The questions then are, if Frontier had known in advance that Mahon was going to be 3:1 supported over Kaine in the early hours of the CG (and I doubt their knowledge is that precise, though "Mahon wins" is a reasonable guess from the days before Kaine was a Power at all)
- should they have tried to rebalance that by adding quantitative advantages to the Kaine side?
- if so, what sort?
There was a long period of me not playing, so I've a question: is there history to why CG design is so safe? In particular, it's the same reward for each side. Everything we're saying would go out the window in an instant if different sides offered different modules. I'm assuming, though, that they're hesitant to create too much FOMO – to upset players who want both, who want everything.
I think there's two aspects to this.
1) Previous CGs did sometimes have different modules for each side, on occasion. But also in previous CGs you weren't prevented from signing up to both sides at once, so people who wanted both modules just needed to do top 75% for both sides, or similar (which is easier than getting top 50% for a single side).
2) The
slightest hint of quantitative differences in CG setup gets Frontier accused of manipulating players to make sure one side wins [1]. I've seen Frontier get accused of bias because the timing of the BGS tick relative to the CG start and end times was felt to advantage one side over another. When the CG is between two Powerplay sides and therefore has a chance to affect the underlying Powerplay competition as well, it's even less likely that Frontier will want to be seen as taking sides [2].

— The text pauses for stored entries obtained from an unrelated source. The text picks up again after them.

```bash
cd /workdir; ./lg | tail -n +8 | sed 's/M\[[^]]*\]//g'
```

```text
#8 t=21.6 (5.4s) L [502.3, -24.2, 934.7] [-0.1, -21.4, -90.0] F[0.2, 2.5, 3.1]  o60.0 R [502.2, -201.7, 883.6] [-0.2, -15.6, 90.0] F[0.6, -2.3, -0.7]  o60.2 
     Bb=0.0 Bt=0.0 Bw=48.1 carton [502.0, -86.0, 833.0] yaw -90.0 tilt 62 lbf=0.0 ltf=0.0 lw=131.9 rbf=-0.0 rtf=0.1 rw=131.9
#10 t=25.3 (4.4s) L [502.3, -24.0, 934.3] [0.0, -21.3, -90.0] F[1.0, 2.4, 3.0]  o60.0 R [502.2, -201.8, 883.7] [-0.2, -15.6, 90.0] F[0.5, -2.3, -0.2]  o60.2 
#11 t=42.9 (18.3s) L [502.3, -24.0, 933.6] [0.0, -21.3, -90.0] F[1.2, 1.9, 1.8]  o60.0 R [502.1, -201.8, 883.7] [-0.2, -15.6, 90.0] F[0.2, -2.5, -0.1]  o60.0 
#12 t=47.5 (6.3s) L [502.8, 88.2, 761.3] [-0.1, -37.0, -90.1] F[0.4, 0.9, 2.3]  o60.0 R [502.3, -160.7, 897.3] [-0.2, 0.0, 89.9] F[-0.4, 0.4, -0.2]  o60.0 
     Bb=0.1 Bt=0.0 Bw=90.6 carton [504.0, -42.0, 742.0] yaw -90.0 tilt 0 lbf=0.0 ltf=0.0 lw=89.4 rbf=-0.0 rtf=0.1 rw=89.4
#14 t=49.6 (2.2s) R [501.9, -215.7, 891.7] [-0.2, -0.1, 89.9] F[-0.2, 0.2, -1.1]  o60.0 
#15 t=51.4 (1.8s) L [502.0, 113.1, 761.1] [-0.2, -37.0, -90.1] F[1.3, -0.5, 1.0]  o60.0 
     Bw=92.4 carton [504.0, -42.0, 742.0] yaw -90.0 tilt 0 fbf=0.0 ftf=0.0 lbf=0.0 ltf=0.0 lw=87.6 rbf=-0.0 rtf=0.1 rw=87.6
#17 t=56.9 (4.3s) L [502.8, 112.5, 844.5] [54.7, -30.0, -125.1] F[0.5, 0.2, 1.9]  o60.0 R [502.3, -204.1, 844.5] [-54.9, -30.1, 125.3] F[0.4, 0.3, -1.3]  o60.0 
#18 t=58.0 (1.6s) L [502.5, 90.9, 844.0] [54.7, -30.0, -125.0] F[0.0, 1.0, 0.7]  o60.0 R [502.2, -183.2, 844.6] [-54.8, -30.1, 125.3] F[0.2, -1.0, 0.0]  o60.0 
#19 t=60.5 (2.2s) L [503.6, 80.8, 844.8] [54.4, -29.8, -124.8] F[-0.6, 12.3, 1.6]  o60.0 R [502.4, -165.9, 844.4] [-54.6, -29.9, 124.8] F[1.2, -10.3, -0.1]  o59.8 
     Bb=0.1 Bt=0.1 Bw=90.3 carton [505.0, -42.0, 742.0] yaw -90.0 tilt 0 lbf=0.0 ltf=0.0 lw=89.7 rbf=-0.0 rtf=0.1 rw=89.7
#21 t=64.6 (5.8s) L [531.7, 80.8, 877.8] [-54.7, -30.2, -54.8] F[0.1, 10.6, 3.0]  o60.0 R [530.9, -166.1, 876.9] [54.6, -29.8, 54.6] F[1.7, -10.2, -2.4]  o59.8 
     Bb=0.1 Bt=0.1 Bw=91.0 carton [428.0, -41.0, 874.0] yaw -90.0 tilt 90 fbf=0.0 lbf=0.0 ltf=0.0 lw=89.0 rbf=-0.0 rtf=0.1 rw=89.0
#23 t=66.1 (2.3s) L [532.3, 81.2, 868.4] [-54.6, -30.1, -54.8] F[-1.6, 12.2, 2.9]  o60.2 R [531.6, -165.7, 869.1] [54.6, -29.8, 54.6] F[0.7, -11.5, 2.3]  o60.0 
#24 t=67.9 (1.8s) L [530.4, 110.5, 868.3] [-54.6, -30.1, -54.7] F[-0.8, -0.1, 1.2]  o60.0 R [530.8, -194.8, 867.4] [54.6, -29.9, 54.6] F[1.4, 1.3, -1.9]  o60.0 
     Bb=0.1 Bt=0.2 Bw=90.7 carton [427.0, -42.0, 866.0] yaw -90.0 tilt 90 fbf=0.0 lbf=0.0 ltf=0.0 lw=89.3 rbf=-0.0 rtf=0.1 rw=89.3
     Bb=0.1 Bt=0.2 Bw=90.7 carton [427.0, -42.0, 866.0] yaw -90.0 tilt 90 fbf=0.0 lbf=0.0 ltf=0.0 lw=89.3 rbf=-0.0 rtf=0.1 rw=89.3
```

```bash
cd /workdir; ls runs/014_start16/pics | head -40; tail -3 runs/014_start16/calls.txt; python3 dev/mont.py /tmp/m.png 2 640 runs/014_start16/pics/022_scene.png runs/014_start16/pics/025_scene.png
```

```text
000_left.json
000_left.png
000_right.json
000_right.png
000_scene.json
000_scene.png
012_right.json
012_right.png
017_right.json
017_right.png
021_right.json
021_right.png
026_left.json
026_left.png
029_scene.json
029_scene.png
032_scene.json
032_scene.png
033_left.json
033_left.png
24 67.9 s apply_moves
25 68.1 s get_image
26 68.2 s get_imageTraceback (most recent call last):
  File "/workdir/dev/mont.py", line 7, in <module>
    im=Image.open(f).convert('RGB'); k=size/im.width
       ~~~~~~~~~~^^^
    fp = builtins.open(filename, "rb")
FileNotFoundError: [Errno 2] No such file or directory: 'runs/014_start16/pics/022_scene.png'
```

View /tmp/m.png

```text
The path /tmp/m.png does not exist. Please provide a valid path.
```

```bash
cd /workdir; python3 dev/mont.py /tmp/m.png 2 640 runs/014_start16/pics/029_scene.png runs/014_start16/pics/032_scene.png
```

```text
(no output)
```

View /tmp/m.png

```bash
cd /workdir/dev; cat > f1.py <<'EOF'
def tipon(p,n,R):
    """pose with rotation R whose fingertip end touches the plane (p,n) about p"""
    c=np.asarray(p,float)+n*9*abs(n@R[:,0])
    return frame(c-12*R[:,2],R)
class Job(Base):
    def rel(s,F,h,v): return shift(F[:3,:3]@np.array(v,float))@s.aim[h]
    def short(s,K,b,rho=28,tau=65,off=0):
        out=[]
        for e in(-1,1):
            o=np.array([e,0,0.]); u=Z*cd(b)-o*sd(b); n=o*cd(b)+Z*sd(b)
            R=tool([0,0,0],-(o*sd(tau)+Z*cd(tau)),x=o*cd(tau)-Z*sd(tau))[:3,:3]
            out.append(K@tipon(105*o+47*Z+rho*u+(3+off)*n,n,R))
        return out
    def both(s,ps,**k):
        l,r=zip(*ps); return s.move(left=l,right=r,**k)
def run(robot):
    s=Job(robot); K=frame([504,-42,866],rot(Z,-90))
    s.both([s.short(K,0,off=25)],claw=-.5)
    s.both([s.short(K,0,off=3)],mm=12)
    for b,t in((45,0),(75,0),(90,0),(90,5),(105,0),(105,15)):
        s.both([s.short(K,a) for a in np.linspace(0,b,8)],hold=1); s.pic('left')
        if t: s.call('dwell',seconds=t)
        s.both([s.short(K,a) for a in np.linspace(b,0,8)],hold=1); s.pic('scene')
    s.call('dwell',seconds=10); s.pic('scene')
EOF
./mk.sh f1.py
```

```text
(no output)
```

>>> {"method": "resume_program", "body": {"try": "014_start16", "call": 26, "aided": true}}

But I don't see how adding different rewards to each side would solve the problem of one side or another getting a runaway lead ... unless Frontier were willing to add
additional rewards to the losing side after a few days, of course? Now that would be controversial!
[1] I personally think this is obviously rubbish in the majority of cases (there is
one CG out of the last ten years where I think Frontier did lean on the rewards to obtain a particular result, though probably didn't actually
need to). Frontier doesn't have to put the second side in
at all if they want no possibility of them winning (and has done this on several occasions!), and given their inability to consistently and accurately estimate how much hauling will take place for non-competitive CGs the idea that they're capable of plotting out the results of CGs and aggregate player behaviour that far in advance in a competitive scenario is highly implausible. Taking this CG pair as an example, there's no evidence that it matters in the slightest to the wider storyline who wins (the victories of Archer over Patreus and Winters over Grom had no wider effect whatsoever and likely won't be mentioned again either). But it's a widespread perception and I can understand Frontier not wanting to be bothered with it.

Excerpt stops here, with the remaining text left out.